The briefing covered global climate statistics, but also consequences on the ground, including that 2018 was the third-wettest year on record in the United States. Most of that precipitation fell on the eastern half of the US. “2018 was an exclamation point on a trend that we’re seeing towards more big rain,” Arndt said. And, he added, the trend to more precipitation has a clear connection with long-term warming. “If a warmer atmosphere can convey more water vapor, those rainmaking storms can deliver more water in the form of precipitation.”

In addition to rainfall, the announcement updated the tally for disasters in the United States that each cost over a billion dollars in 2018. The $91 billion total in direct losses included $25 billion for Hurricane Michael, $25 billion for Hurricane Florence, and $24 billion for the wildfires that burned along the West Coast. The Camp Fire in California, which burned more than 153,000 acres and killed 86 people, certainly contributed to that total. It was the most destructive and the deadliest fire in the state’s recorded history.
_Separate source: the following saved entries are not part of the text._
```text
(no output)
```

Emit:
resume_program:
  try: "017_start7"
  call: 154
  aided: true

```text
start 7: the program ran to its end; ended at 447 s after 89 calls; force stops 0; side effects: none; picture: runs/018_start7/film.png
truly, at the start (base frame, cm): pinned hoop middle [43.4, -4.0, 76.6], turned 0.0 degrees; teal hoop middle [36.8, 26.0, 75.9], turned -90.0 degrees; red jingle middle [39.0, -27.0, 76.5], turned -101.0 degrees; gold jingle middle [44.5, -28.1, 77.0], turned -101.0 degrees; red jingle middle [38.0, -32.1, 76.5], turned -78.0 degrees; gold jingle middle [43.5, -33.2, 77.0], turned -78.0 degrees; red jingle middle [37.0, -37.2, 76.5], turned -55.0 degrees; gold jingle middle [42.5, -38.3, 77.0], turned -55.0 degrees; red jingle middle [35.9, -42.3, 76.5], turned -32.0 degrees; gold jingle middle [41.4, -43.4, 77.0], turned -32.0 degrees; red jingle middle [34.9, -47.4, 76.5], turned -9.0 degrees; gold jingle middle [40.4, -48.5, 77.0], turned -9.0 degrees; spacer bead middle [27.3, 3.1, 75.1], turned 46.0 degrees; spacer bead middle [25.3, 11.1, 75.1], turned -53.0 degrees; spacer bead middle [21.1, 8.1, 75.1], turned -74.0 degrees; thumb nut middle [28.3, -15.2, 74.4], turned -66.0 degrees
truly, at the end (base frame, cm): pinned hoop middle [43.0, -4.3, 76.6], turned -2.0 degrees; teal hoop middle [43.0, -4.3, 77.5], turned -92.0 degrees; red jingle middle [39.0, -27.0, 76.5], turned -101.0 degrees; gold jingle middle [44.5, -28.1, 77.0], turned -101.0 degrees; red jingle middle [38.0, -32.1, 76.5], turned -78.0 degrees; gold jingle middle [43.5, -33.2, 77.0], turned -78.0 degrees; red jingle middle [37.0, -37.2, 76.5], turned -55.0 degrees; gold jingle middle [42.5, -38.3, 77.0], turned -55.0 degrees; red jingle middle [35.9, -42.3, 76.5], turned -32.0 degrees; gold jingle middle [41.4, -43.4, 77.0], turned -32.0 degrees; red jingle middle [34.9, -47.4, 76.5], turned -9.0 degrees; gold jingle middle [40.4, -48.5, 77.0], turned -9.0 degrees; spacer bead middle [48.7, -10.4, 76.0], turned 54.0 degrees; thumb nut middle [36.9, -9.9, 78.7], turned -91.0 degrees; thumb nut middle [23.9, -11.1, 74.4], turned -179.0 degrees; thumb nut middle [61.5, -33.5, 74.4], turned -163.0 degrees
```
The long-awaited announcement was delayed by the recent US government shutdown, Kendra Pierre-Louis reported for The New York Times. Now that it’s out, it’s another addition in an alarming number of federal analyses that point to the long-term damage of climate change. In November, the White House attempted to bury an authoritative climate report that described the risks that climate change poses to aspects of American life. As global temperatures and financial costs related to climate change continue to rise, the numbers forecast a worrying future.

“The key message is that the planet is warming. The long term trends are extremely robust,” Schmidt said. And scientists know why we’re seeing these trends, too: “It’s because of the increases in greenhouse gasses that we put into the atmosphere over the last hundred years.”